Это вывод семнадцатилетнего опыта. По-моему, очень важный. Но он, как уже было сказано, не переводится в цифры. И еще, как ни странно, нарушает систему преемственности. Детский сад как дошкольное отделение существует внутри комплекса. Над ним начальная школа надстроена. И логично, чтобы дети из детского сада шли учиться в эту же школу – для особых детей. А детский сад умудряется часть воспитанников подготовить для массовой школы. Это тоже мешает красивой отчетности.
В общем, сплошные нестыковки и неувязки.
Поэтому родители, ожидающие очереди, которым, казалось, счастье вот-вот улыбнется, не могут спокойно спать. Им до сих пор не дали определенного ответа, будет ли в рамках «Нашего дома» существовать детский сад. Или набора больше не будет, и на освободившихся площадях откроют такие удобные и соответствующие установке на «охват» группы кратковременного пребывания.
***
Вот какая запутанная история. Я бы сказала, типичная. В духе нашего времени. Год назад в Москве по похожей причине закрылся Центр «Зеленая дверца» - единственный в Москве (да и в целой России) центр ранней социализации, основанный на принципах Франсуазы Дольто, французского психоаналитика с мировым именем. Один из неотменимых принципов системы предполагал анонимность родителей. Любой родитель с улицы мог привести в Центр своего ребенка, и никто не требовал с него полные паспортные данные и справку о регистрации.
А посчитать? А отчитываться?
Но в случае с интегративным детским садом еще можно придумать решение. Найти, чем отчитываться. Для этого нужно вспомнить слова, не менее значимые, чем слово «охват», - «качество образования». Качество связано с динамикой развития каждого отдельного ребенка, с его индивидуальным приростом, с расширением его возможностей.
Инклюзивное образование – тоже образование. Значит, и к нему применим этот критерий. Так может, нужно сформулировать для инклюзивного образования качественные параметры? И глядишь – интегративным детским садом можно будет гордиться. Можно будет вписать его в отчет – только не в ту графу, где указывается количество («Центр посещает столько-то детей»), а в ту, где речь идет о качестве («Индивидуальная динамика детей такова…»). И другим, у кого в округах нет такого интегративного садика, сразу завидно станет.

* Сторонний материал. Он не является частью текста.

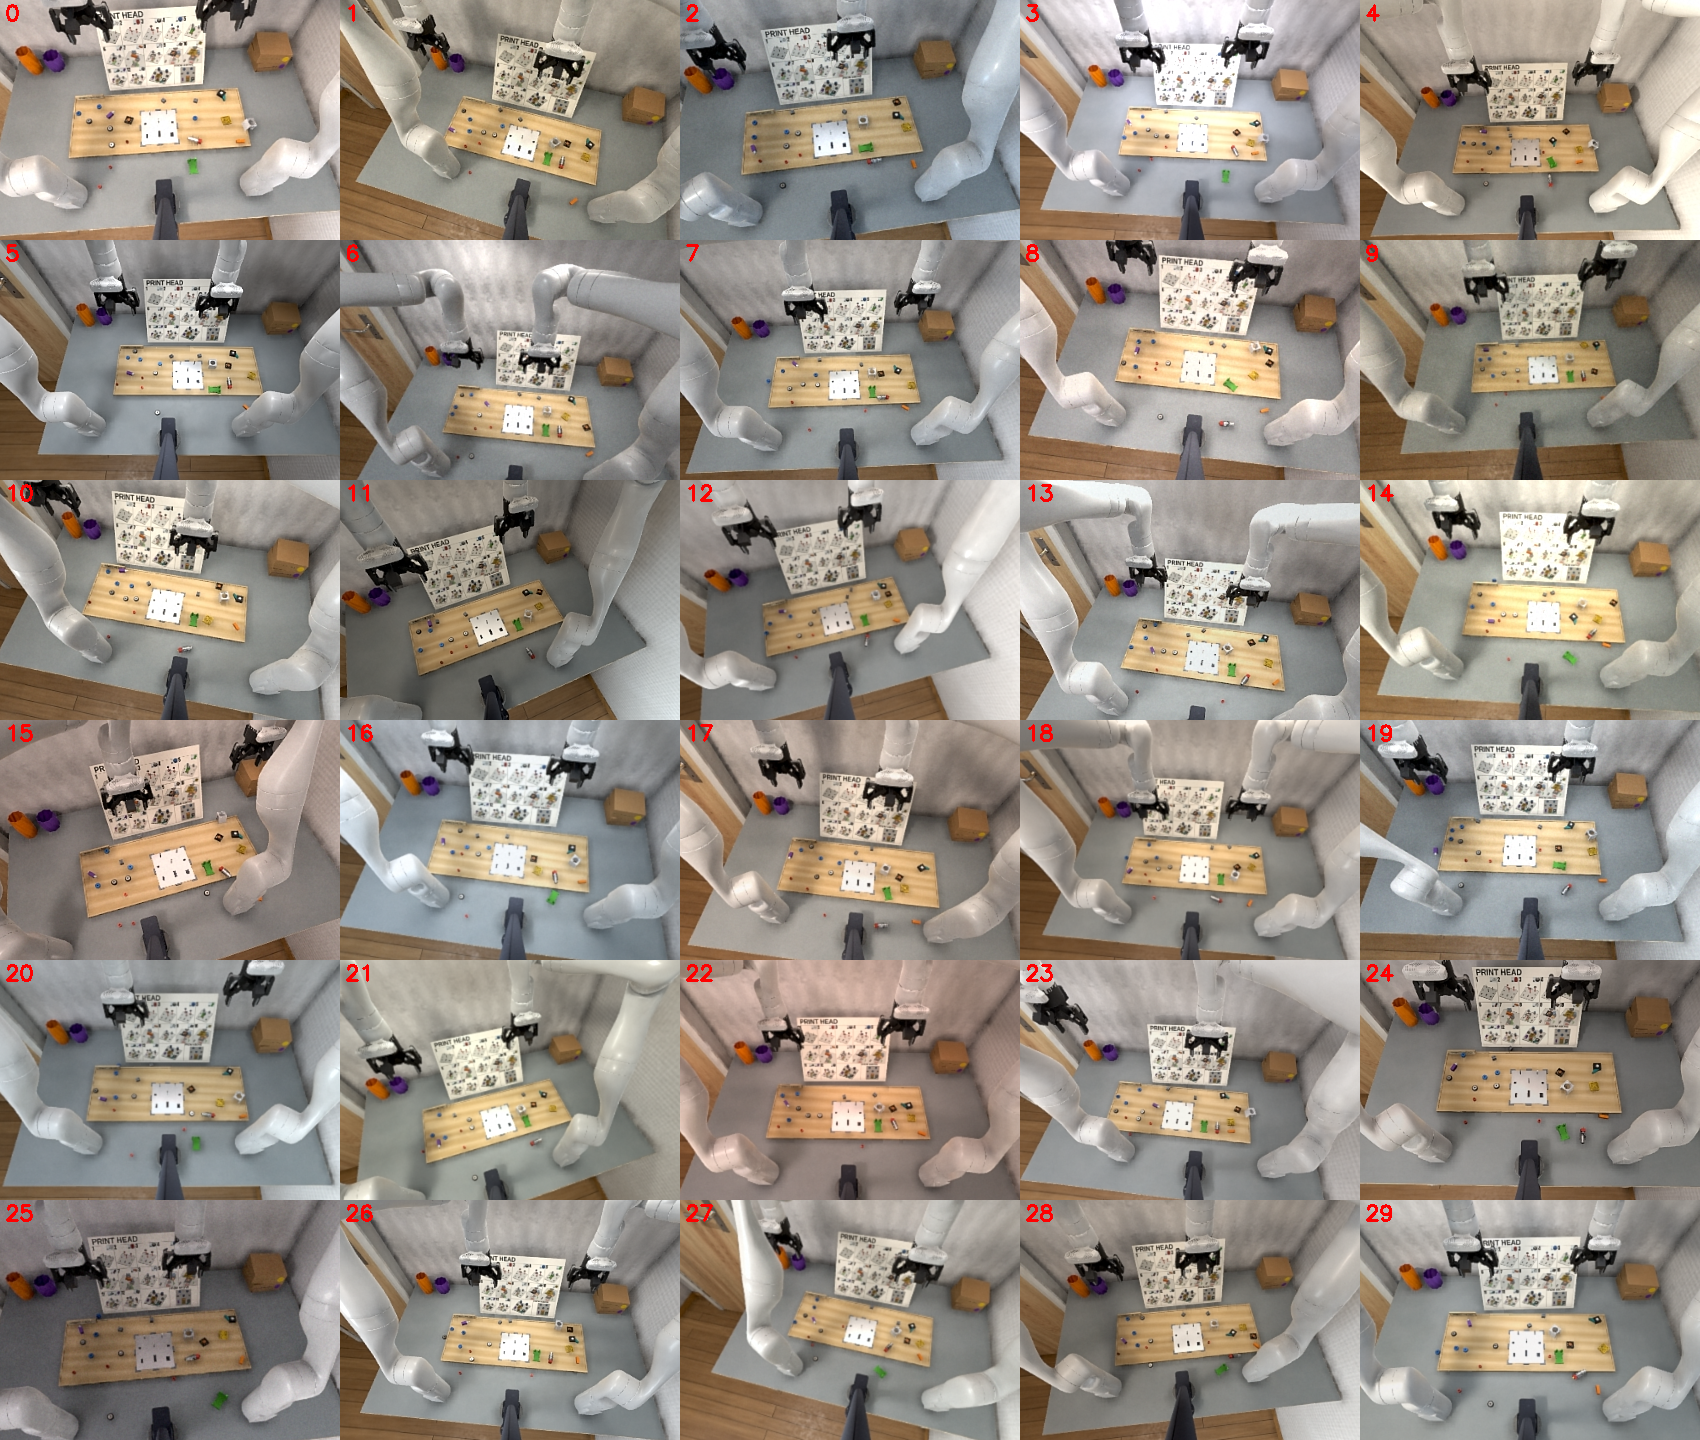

А ведь какие интересные факты можно было бы привести! Какие дополнительные графики нарисовать: вот так подрос уровень экономического благополучия семей, в которых воспитывают особых детей, вот так понизился уровень невротизации матерей. Раньше они на пособие существовали и из дома лишний раз выйти не могли, слово сказать боялись, а детский сад вернул их к нормальной социальной жизни.
Мне кажется, это выход.
Да, так с чего я начинала? С истории про бывшего милиционера. Задний двор при конюшне можно было использовать и более рациональным образом. Но Насиму Зуфаровичу нравилось, что дети-инвалиды улыбаются после «лошадиных» занятий. Кажется, он не мучился, чтобы сформулировать для себя критерий качества.